Cuando llegó a Madrid, en 1927, la mayor parte de sus amigos quedaba en Aragón y en la Rioja. Algunas familias, conocidas de la suya, estaban en Madrid. Después del 2 de octubre de 1928 esas relaciones de amistad ‑junto a las que surgían con ocasión de su propio trabajo sacerdotal, de sus tareas de enseñanza en la Academia Cicuéndez y de las clases particula­res que se veía obligado a dar‑ serían el campo en que fructificaría la semilla de la vocación al Opus Dei.

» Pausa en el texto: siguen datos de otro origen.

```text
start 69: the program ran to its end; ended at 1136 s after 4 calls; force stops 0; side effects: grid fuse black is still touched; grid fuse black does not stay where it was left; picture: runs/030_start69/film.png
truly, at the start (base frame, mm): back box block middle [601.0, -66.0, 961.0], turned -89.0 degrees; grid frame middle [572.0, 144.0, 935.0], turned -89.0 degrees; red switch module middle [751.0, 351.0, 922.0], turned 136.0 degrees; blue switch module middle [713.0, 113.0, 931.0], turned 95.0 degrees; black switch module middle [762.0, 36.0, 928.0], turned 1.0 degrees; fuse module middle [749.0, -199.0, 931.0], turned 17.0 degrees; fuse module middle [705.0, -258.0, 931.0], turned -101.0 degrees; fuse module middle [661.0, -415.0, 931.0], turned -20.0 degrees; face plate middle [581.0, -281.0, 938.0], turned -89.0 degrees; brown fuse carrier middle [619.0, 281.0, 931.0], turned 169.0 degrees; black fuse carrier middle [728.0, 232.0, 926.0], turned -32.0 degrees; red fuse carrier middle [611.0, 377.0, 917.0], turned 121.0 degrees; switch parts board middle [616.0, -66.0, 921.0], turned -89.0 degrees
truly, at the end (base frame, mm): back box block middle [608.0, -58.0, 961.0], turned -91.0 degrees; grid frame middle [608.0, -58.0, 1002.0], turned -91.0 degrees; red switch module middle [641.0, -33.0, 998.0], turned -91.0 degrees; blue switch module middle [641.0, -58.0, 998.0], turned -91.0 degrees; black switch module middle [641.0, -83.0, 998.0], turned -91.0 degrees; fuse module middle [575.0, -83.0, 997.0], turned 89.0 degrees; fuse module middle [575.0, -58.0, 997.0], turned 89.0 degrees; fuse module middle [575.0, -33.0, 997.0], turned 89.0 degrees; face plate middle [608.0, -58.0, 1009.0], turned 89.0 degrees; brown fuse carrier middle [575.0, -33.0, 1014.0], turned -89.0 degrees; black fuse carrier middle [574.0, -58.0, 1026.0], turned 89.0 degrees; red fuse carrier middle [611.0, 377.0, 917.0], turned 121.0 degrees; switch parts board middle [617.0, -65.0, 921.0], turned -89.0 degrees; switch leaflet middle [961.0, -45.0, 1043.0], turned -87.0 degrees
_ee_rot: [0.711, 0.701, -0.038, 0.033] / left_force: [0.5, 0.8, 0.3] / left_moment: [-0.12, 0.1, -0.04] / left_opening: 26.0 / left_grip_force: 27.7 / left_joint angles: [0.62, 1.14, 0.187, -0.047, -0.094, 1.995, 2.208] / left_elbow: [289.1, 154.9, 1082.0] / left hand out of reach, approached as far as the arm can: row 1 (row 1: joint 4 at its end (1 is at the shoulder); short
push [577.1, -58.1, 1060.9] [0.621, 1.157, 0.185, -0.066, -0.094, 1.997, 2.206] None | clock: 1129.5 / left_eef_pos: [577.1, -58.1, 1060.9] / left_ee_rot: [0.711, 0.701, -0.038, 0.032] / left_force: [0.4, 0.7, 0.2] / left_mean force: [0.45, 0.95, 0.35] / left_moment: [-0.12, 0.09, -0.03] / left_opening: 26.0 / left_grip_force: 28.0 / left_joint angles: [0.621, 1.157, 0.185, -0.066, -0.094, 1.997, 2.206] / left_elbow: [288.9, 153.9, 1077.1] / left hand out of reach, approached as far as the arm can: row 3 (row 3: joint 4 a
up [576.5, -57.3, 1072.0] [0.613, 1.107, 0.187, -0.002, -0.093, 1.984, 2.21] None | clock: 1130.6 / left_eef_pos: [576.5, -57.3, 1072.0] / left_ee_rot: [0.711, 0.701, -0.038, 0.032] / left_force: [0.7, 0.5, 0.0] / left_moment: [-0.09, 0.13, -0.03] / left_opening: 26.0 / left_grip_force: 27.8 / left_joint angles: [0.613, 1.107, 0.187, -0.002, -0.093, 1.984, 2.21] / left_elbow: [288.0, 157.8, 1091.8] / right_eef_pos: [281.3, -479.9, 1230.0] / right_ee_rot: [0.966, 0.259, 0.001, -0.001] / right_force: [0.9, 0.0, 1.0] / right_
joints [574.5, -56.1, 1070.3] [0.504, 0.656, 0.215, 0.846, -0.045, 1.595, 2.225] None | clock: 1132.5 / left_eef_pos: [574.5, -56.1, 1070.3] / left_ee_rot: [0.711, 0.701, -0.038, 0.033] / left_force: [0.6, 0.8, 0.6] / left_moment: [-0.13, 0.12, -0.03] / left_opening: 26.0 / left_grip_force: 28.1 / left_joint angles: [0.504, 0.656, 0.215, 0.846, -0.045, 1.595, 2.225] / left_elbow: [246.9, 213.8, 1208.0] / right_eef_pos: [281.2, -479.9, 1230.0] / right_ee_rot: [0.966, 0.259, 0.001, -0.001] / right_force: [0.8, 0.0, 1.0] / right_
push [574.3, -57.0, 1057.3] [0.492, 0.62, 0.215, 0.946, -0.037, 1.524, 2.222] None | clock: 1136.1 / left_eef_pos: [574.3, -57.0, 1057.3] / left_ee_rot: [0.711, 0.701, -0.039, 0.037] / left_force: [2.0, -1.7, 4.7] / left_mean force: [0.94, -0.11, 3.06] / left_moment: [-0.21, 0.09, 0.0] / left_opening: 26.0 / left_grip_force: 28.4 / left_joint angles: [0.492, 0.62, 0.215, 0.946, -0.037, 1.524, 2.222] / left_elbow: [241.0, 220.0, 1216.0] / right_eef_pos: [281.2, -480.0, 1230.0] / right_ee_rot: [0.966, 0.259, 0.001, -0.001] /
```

Así sucedió, por ejemplo, con Luis Gordon, uno de los primeros socios del Opus Dei. Luis era pariente de la Marquesa de Onteiro, madre de doña Luz Rodríguez‑ Casanova, Fundadora de las Damas Apostólicas, en cuyo Patronato de Enfermos don Josemaría era Capellán desde 1927. A través de esta familia lo conoció, y en 1931 Luis Gordon era una de las personas en las que el Fundador del Opus Dei podía confiar especialmente, por ser un hombre maduro. Luis Gordon ‑ingeniero industrial, promotor de una maltería en Ciempozuelos‑ aparece con los Romeo, y con otros amigos, en el grupo que, a partir de 1931, acude todos los domingos por la tarde al Hospital General de Madrid, para atender a los enfermos. Es el protagonista del punto n.° 626 de Camino:

¿Verdad, Señor, que te daba consuelo grande aquella "sutile­za" del hombrón‑niño que, al sentir el desconcierto que produce obedecer en cosa molesta y de suyo repugnante, te decía bajito: Jesús, que haga buena cara!?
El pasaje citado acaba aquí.